Hostname.domainname.tld

Doing that would throw the rest of mynet into chaos and I’d have to rejig
the whole LAN. I’d prefer to call this box neth.host.mynet - or does Neth
check for my TLD being in its list? Also, I found a lot of argy-bargy on the
web about the advisability of .local.

Since nethserver can be used as openldap and ad server, the hostname
should be forced to a FQDN, to avoid other issues.

I see your point, but I have no need of either of those so I prefer to evade
the issue. That is, if I decide to give Neth another go.

Thanks for the advice.

You could use neth.host.mynet I’d think. Not sure if there averse effects to such a hostname. It wont work properly if you want to enable the mailserver on internet for instance.

I am not sure how strict the two dots are enforced. Chances are only the gui will check that. Maybe setting your hostname directly in /etc/hostname would work. Worth a try I’d say.

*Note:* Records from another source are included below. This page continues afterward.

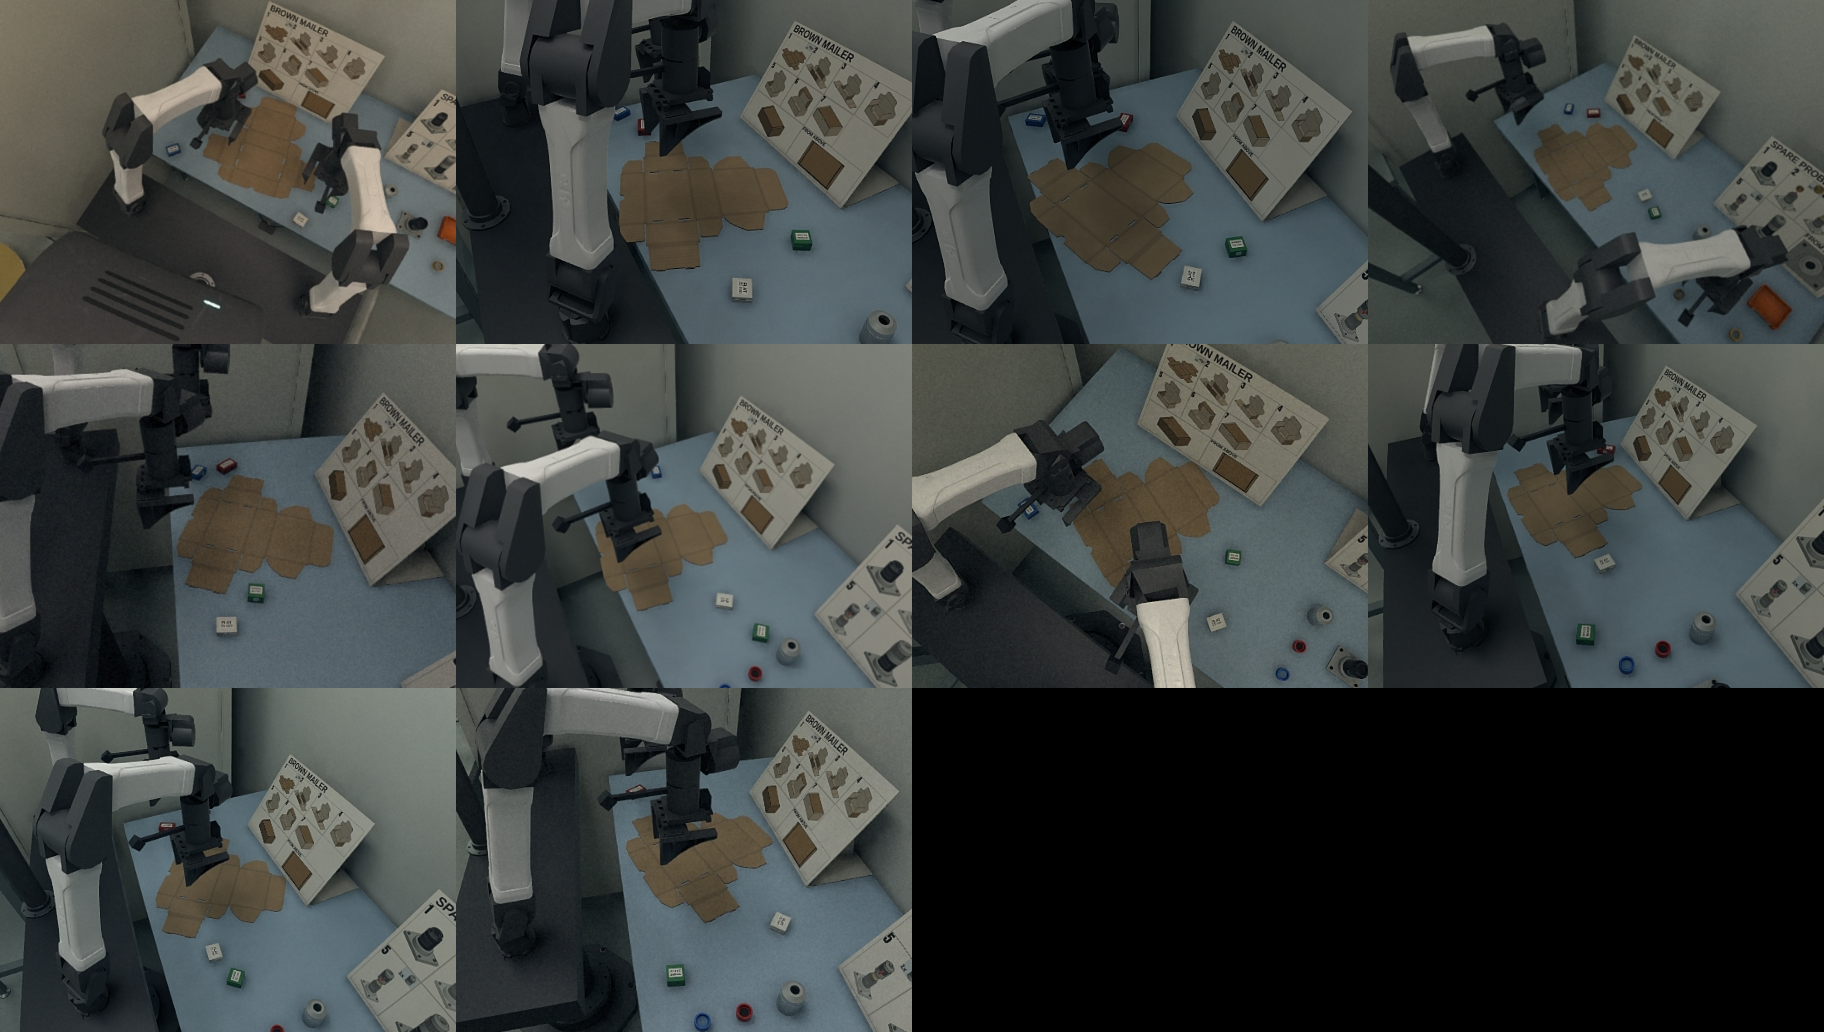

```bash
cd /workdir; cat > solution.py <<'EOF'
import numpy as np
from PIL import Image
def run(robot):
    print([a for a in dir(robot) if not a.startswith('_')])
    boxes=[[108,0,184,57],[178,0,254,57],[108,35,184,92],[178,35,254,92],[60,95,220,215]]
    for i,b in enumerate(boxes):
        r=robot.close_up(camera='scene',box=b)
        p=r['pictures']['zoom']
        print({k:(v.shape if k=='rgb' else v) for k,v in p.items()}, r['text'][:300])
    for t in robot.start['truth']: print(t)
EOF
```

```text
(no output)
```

Edit: This would need to be a custom template tho, as I just confirmed the hostname is set through the e-smith system. Not sure which template to edit how. Maybe the more knowledgeable Nethserver people can chime in here.

You do if you’re planning on authenticating users to your Neth box–unless you’re tying it to a remote LDAP or AD server.

No, this is a tiny, personal LAN, not a corporate intranet. I am the only physical user at the moment.

Actually, it turned out to be easy to switch my domain from mynet to mynet.local. I just needed one command on each box:

grep -lr mynet /etc | xargs sed -i ‘s/mynet/mynet.local/g’

Then just restart the network.

I’ll try again with this setup until I can come up with a safer solution. Thanks for all the help.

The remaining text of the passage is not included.